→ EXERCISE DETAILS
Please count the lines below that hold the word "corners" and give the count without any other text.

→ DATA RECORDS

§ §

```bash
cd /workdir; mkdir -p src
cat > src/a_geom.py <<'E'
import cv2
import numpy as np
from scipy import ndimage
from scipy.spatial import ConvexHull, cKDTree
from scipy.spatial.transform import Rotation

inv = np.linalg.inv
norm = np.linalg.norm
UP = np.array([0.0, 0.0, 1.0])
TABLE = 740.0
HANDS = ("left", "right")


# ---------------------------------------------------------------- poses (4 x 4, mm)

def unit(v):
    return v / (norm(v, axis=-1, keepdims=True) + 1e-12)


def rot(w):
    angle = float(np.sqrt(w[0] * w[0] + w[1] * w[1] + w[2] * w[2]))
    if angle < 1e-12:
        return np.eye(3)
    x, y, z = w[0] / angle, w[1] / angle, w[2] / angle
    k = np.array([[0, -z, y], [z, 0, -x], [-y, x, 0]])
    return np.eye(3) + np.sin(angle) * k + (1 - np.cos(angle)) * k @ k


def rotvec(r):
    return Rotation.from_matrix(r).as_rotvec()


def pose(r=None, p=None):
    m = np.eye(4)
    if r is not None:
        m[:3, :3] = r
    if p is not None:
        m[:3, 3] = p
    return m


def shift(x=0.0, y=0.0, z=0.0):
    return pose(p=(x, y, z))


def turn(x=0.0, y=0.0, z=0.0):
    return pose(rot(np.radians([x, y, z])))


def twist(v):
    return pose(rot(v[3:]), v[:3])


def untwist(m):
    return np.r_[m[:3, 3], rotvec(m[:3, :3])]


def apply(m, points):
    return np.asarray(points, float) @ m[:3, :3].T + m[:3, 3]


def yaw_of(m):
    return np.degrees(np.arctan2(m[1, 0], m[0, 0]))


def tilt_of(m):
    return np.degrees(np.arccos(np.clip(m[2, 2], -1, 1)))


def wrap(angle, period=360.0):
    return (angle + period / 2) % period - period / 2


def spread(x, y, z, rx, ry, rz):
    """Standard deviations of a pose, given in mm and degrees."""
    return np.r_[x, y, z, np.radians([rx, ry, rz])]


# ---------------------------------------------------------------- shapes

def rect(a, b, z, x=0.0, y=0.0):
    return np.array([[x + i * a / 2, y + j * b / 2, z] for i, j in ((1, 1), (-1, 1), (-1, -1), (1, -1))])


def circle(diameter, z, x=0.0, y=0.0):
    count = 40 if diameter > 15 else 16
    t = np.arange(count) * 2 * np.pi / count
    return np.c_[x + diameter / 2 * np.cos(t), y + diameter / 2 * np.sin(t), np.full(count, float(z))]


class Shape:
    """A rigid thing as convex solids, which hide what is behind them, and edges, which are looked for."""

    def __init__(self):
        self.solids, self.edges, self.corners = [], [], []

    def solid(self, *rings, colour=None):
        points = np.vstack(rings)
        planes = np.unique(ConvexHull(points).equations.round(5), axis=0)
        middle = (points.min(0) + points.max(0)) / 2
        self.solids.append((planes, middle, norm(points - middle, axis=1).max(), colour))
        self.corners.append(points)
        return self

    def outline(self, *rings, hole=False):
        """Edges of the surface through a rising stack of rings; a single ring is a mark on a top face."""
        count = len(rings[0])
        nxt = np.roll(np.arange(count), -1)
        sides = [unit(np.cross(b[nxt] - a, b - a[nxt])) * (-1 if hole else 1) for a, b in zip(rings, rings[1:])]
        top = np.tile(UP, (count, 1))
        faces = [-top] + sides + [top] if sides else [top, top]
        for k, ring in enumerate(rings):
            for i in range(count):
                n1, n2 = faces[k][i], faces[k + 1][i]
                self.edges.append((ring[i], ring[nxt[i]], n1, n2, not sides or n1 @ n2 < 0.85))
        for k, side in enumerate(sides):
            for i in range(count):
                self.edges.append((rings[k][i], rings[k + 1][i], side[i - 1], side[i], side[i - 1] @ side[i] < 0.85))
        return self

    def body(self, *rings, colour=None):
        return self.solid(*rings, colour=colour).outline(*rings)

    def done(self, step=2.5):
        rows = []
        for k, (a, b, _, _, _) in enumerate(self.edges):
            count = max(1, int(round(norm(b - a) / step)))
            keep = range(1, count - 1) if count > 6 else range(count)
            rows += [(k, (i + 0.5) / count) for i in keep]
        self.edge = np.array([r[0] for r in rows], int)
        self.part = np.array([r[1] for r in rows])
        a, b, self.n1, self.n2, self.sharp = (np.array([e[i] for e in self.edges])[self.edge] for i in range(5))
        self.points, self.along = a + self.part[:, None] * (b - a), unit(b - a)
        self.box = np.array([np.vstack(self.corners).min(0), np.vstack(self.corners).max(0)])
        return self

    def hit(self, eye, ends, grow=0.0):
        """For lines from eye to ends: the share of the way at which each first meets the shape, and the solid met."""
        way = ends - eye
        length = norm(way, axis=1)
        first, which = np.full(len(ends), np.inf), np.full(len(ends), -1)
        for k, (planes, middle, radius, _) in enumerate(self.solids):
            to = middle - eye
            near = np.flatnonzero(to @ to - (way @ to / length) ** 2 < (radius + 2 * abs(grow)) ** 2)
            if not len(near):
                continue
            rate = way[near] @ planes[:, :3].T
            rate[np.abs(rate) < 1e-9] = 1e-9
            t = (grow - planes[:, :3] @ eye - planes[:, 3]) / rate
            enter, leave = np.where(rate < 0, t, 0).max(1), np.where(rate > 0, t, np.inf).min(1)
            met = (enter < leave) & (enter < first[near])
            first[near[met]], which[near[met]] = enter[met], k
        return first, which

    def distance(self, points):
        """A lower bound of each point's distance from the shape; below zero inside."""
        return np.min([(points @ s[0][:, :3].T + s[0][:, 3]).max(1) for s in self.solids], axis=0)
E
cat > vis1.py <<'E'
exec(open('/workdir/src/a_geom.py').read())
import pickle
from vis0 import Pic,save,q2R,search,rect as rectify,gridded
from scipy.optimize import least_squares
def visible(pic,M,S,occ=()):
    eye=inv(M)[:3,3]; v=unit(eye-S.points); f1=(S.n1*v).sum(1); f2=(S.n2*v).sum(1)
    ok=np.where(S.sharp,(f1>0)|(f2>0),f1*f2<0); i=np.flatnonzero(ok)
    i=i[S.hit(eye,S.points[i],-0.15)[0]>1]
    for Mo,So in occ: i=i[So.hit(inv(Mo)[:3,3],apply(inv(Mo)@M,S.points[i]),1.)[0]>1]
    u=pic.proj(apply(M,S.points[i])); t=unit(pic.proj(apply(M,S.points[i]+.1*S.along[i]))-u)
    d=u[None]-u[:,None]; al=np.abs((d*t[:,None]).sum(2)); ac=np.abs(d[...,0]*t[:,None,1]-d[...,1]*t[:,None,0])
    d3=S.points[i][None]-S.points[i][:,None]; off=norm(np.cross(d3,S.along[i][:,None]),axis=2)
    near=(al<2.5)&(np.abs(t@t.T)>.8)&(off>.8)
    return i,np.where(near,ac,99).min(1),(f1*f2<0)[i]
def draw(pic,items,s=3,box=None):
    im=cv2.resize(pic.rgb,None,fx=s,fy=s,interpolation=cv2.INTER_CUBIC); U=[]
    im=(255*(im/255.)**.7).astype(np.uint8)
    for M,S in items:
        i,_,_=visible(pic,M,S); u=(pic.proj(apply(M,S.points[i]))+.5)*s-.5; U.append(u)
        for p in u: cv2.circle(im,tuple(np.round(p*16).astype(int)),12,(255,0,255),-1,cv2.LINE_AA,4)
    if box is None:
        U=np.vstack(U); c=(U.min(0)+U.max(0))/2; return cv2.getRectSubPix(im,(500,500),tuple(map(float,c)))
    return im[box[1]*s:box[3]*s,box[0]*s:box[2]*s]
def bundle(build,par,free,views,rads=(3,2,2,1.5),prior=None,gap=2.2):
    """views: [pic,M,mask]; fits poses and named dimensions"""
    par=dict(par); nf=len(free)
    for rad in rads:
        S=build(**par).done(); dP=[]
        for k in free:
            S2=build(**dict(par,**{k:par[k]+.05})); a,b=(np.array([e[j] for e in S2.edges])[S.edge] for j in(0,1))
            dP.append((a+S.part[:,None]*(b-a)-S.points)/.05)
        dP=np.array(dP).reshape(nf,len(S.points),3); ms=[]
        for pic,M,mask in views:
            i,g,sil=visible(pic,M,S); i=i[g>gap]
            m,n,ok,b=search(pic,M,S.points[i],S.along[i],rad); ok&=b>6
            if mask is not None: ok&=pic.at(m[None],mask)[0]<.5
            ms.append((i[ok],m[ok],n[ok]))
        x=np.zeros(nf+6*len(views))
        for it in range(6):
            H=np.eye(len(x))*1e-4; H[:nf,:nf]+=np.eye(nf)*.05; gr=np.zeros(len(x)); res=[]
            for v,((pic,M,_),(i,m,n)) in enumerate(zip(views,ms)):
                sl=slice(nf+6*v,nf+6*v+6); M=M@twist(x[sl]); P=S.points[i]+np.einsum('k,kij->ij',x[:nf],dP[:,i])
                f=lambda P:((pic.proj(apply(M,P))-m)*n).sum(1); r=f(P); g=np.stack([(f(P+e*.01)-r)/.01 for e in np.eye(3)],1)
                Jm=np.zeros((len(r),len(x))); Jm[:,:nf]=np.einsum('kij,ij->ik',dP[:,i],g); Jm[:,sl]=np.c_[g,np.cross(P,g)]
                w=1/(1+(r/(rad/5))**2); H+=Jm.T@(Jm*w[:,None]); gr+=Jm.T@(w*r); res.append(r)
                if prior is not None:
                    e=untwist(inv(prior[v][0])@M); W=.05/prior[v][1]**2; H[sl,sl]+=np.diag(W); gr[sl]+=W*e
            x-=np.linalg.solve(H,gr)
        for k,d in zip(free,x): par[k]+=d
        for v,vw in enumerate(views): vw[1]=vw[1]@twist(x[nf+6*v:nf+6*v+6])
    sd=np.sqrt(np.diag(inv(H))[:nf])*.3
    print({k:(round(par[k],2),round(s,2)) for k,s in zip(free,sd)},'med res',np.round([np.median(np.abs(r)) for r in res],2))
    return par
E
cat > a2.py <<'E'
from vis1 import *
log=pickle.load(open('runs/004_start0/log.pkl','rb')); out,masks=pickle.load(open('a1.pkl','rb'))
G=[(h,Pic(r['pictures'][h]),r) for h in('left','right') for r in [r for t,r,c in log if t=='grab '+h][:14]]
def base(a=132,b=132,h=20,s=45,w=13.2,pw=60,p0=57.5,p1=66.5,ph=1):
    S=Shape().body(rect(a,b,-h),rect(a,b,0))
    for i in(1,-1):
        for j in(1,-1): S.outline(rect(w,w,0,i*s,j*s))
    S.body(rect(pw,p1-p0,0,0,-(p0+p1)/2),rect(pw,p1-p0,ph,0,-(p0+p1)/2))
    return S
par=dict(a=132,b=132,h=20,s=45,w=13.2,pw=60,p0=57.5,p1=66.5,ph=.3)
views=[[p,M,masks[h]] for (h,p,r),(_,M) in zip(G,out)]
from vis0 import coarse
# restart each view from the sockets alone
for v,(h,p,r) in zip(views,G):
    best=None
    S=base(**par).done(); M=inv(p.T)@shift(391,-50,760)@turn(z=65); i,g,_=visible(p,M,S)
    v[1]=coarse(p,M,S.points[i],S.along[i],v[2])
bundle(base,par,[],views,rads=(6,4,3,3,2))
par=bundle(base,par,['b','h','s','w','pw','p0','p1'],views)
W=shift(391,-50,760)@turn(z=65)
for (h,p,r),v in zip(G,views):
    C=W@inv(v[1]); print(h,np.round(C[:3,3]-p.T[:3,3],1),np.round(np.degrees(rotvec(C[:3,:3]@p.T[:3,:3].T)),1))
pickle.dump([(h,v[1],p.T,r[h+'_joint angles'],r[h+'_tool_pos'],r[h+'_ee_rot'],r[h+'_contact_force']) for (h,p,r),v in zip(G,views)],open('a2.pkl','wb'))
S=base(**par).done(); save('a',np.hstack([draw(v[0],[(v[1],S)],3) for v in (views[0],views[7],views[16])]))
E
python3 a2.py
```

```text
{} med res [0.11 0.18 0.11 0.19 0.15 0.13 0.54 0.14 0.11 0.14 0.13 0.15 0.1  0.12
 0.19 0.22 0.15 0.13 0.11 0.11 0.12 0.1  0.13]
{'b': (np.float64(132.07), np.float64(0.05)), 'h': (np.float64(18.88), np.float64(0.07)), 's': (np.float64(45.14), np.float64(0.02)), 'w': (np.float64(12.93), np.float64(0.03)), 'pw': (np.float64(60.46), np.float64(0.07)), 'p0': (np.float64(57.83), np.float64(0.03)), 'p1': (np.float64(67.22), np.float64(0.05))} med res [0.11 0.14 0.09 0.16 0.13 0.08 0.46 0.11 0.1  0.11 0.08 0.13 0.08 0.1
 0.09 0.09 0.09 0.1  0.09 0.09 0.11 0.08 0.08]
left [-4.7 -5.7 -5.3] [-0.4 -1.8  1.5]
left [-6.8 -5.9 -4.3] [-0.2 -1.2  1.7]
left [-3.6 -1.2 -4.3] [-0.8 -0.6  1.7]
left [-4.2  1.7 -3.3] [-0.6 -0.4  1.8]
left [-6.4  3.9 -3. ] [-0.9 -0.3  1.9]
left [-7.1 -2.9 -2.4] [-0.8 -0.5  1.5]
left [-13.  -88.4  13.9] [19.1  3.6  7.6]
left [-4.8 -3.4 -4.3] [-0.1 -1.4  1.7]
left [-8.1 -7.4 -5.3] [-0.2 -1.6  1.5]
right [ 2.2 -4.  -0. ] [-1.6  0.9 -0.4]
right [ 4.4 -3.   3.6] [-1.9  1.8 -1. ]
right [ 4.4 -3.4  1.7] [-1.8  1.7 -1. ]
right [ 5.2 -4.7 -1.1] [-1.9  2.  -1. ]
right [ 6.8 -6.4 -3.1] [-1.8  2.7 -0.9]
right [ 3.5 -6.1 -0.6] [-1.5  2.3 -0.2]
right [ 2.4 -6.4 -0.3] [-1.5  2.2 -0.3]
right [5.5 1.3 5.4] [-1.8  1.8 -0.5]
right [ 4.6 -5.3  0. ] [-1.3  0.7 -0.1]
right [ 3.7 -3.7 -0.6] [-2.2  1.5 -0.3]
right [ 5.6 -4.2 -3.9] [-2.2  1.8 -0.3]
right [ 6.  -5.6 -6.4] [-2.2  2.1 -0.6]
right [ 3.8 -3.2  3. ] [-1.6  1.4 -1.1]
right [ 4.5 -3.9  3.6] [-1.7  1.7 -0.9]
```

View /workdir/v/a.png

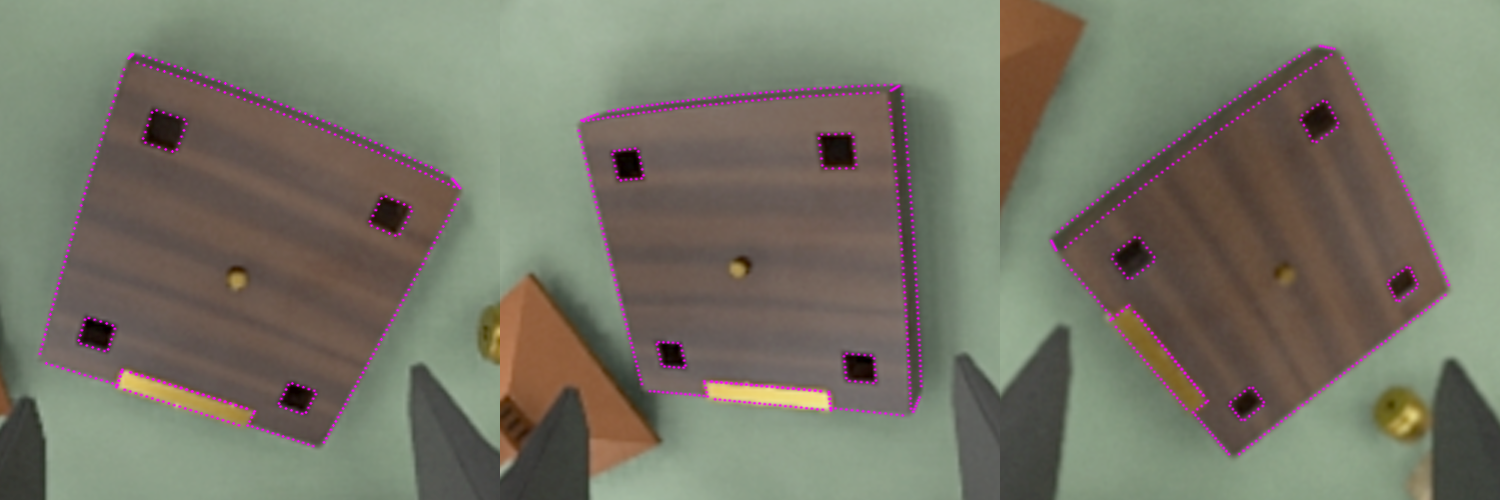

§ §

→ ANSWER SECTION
3